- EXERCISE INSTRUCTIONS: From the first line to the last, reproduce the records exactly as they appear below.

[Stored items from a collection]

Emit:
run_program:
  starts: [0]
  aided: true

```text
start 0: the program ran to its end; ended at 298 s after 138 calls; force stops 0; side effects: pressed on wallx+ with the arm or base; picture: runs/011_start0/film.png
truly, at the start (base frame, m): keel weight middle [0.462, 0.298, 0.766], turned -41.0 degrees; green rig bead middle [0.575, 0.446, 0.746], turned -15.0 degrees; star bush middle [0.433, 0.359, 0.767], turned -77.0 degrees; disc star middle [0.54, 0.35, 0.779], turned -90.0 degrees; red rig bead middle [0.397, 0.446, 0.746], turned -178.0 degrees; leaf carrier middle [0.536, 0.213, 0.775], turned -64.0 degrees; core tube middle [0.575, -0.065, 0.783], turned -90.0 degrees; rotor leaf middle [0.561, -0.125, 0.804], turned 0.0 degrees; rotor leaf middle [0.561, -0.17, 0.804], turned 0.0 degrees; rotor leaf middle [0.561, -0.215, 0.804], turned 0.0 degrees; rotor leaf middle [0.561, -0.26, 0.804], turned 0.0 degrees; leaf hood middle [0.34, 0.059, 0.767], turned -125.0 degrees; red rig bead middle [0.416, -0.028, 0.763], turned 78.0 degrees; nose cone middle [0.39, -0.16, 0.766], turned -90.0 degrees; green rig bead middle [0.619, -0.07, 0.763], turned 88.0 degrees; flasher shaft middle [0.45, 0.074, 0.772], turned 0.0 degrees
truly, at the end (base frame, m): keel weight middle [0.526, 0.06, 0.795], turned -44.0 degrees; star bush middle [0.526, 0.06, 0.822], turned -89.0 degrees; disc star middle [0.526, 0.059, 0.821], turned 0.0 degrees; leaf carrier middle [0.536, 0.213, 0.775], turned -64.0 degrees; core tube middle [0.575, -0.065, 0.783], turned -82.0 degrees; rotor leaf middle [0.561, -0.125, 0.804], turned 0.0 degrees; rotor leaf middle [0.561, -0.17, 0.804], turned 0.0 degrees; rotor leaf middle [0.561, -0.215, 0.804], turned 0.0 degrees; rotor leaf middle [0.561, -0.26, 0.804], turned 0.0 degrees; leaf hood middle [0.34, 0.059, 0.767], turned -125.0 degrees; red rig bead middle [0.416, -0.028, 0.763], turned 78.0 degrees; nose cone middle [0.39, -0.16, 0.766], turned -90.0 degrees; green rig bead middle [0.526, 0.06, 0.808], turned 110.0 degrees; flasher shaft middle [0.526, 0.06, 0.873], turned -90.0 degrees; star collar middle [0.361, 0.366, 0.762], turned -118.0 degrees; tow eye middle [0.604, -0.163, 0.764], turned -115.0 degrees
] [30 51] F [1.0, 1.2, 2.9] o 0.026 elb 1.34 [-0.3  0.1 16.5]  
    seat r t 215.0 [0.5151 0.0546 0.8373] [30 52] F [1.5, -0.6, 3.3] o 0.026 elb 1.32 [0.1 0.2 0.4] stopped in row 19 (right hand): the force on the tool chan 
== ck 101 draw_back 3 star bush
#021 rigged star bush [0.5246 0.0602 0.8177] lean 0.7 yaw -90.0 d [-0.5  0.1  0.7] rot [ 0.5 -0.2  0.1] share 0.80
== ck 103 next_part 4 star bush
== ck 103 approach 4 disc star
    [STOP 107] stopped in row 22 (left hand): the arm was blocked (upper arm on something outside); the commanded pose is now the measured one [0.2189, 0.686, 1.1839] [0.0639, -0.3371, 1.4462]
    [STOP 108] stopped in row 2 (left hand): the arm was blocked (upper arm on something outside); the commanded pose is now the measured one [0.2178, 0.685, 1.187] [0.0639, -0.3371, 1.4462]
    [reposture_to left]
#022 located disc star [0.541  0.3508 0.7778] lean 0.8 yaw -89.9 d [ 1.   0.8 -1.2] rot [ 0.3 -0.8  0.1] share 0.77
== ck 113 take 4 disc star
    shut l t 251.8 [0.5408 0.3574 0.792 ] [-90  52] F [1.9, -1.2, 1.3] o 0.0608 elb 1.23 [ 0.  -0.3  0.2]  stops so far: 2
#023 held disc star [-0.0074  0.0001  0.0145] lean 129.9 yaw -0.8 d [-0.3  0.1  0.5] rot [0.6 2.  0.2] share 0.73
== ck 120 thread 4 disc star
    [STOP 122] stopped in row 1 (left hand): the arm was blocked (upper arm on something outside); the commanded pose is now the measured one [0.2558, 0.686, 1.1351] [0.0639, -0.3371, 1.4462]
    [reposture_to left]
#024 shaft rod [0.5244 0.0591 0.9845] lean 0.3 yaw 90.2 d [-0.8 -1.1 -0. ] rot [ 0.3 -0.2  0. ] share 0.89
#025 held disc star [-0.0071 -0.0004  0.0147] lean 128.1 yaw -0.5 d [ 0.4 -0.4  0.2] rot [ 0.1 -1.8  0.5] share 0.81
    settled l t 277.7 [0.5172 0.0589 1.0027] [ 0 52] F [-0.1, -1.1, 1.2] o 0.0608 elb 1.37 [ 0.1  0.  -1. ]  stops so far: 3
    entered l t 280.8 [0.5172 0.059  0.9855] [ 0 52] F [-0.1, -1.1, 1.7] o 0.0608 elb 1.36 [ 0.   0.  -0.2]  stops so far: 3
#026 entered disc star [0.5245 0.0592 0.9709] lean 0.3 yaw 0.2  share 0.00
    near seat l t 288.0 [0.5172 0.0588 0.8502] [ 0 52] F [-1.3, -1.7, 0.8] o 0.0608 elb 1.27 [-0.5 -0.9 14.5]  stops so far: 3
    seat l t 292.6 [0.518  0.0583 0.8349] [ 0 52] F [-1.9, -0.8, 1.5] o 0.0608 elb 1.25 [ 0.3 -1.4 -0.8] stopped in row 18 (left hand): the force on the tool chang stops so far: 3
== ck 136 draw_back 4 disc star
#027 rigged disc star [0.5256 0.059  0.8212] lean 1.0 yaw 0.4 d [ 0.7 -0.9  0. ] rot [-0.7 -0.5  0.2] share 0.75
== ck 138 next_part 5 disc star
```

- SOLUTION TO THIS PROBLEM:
Emit:
run_program:
  starts: [0]
  aided: true

```text
start 0: the program ran to its end; ended at 298 s after 138 calls; force stops 0; side effects: pressed on wallx+ with the arm or base; picture: runs/011_start0/film.png
truly, at the start (base frame, m): keel weight middle [0.462, 0.298, 0.766], turned -41.0 degrees; green rig bead middle [0.575, 0.446, 0.746], turned -15.0 degrees; star bush middle [0.433, 0.359, 0.767], turned -77.0 degrees; disc star middle [0.54, 0.35, 0.779], turned -90.0 degrees; red rig bead middle [0.397, 0.446, 0.746], turned -178.0 degrees; leaf carrier middle [0.536, 0.213, 0.775], turned -64.0 degrees; core tube middle [0.575, -0.065, 0.783], turned -90.0 degrees; rotor leaf middle [0.561, -0.125, 0.804], turned 0.0 degrees; rotor leaf middle [0.561, -0.17, 0.804], turned 0.0 degrees; rotor leaf middle [0.561, -0.215, 0.804], turned 0.0 degrees; rotor leaf middle [0.561, -0.26, 0.804], turned 0.0 degrees; leaf hood middle [0.34, 0.059, 0.767], turned -125.0 degrees; red rig bead middle [0.416, -0.028, 0.763], turned 78.0 degrees; nose cone middle [0.39, -0.16, 0.766], turned -90.0 degrees; green rig bead middle [0.619, -0.07, 0.763], turned 88.0 degrees; flasher shaft middle [0.45, 0.074, 0.772], turned 0.0 degrees
truly, at the end (base frame, m): keel weight middle [0.526, 0.06, 0.795], turned -44.0 degrees; star bush middle [0.526, 0.06, 0.822], turned -89.0 degrees; disc star middle [0.526, 0.059, 0.821], turned 0.0 degrees; leaf carrier middle [0.536, 0.213, 0.775], turned -64.0 degrees; core tube middle [0.575, -0.065, 0.783], turned -82.0 degrees; rotor leaf middle [0.561, -0.125, 0.804], turned 0.0 degrees; rotor leaf middle [0.561, -0.17, 0.804], turned 0.0 degrees; rotor leaf middle [0.561, -0.215, 0.804], turned 0.0 degrees; rotor leaf middle [0.561, -0.26, 0.804], turned 0.0 degrees; leaf hood middle [0.34, 0.059, 0.767], turned -125.0 degrees; red rig bead middle [0.416, -0.028, 0.763], turned 78.0 degrees; nose cone middle [0.39, -0.16, 0.766], turned -90.0 degrees; green rig bead middle [0.526, 0.06, 0.808], turned 110.0 degrees; flasher shaft middle [0.526, 0.06, 0.873], turned -90.0 degrees; star collar middle [0.361, 0.366, 0.762], turned -118.0 degrees; tow eye middle [0.604, -0.163, 0.764], turned -115.0 degrees
] [30 51] F [1.0, 1.2, 2.9] o 0.026 elb 1.34 [-0.3  0.1 16.5]  
    seat r t 215.0 [0.5151 0.0546 0.8373] [30 52] F [1.5, -0.6, 3.3] o 0.026 elb 1.32 [0.1 0.2 0.4] stopped in row 19 (right hand): the force on the tool chan 
== ck 101 draw_back 3 star bush
#021 rigged star bush [0.5246 0.0602 0.8177] lean 0.7 yaw -90.0 d [-0.5  0.1  0.7] rot [ 0.5 -0.2  0.1] share 0.80
== ck 103 next_part 4 star bush
== ck 103 approach 4 disc star
    [STOP 107] stopped in row 22 (left hand): the arm was blocked (upper arm on something outside); the commanded pose is now the measured one [0.2189, 0.686, 1.1839] [0.0639, -0.3371, 1.4462]
    [STOP 108] stopped in row 2 (left hand): the arm was blocked (upper arm on something outside); the commanded pose is now the measured one [0.2178, 0.685, 1.187] [0.0639, -0.3371, 1.4462]
    [reposture_to left]
#022 located disc star [0.541  0.3508 0.7778] lean 0.8 yaw -89.9 d [ 1.   0.8 -1.2] rot [ 0.3 -0.8  0.1] share 0.77
== ck 113 take 4 disc star
    shut l t 251.8 [0.5408 0.3574 0.792 ] [-90  52] F [1.9, -1.2, 1.3] o 0.0608 elb 1.23 [ 0.  -0.3  0.2]  stops so far: 2
#023 held disc star [-0.0074  0.0001  0.0145] lean 129.9 yaw -0.8 d [-0.3  0.1  0.5] rot [0.6 2.  0.2] share 0.73
== ck 120 thread 4 disc star
    [STOP 122] stopped in row 1 (left hand): the arm was blocked (upper arm on something outside); the commanded pose is now the measured one [0.2558, 0.686, 1.1351] [0.0639, -0.3371, 1.4462]
    [reposture_to left]
#024 shaft rod [0.5244 0.0591 0.9845] lean 0.3 yaw 90.2 d [-0.8 -1.1 -0. ] rot [ 0.3 -0.2  0. ] share 0.89
#025 held disc star [-0.0071 -0.0004  0.0147] lean 128.1 yaw -0.5 d [ 0.4 -0.4  0.2] rot [ 0.1 -1.8  0.5] share 0.81
    settled l t 277.7 [0.5172 0.0589 1.0027] [ 0 52] F [-0.1, -1.1, 1.2] o 0.0608 elb 1.37 [ 0.1  0.  -1. ]  stops so far: 3
    entered l t 280.8 [0.5172 0.059  0.9855] [ 0 52] F [-0.1, -1.1, 1.7] o 0.0608 elb 1.36 [ 0.   0.  -0.2]  stops so far: 3
#026 entered disc star [0.5245 0.0592 0.9709] lean 0.3 yaw 0.2  share 0.00
    near seat l t 288.0 [0.5172 0.0588 0.8502] [ 0 52] F [-1.3, -1.7, 0.8] o 0.0608 elb 1.27 [-0.5 -0.9 14.5]  stops so far: 3
    seat l t 292.6 [0.518  0.0583 0.8349] [ 0 52] F [-1.9, -0.8, 1.5] o 0.0608 elb 1.25 [ 0.3 -1.4 -0.8] stopped in row 18 (left hand): the force on the tool chang stops so far: 3
== ck 136 draw_back 4 disc star
#027 rigged disc star [0.5256 0.059  0.8212] lean 1.0 yaw 0.4 d [ 0.7 -0.9  0. ] rot [-0.7 -0.5  0.2] share 0.75
== ck 138 next_part 5 disc star
```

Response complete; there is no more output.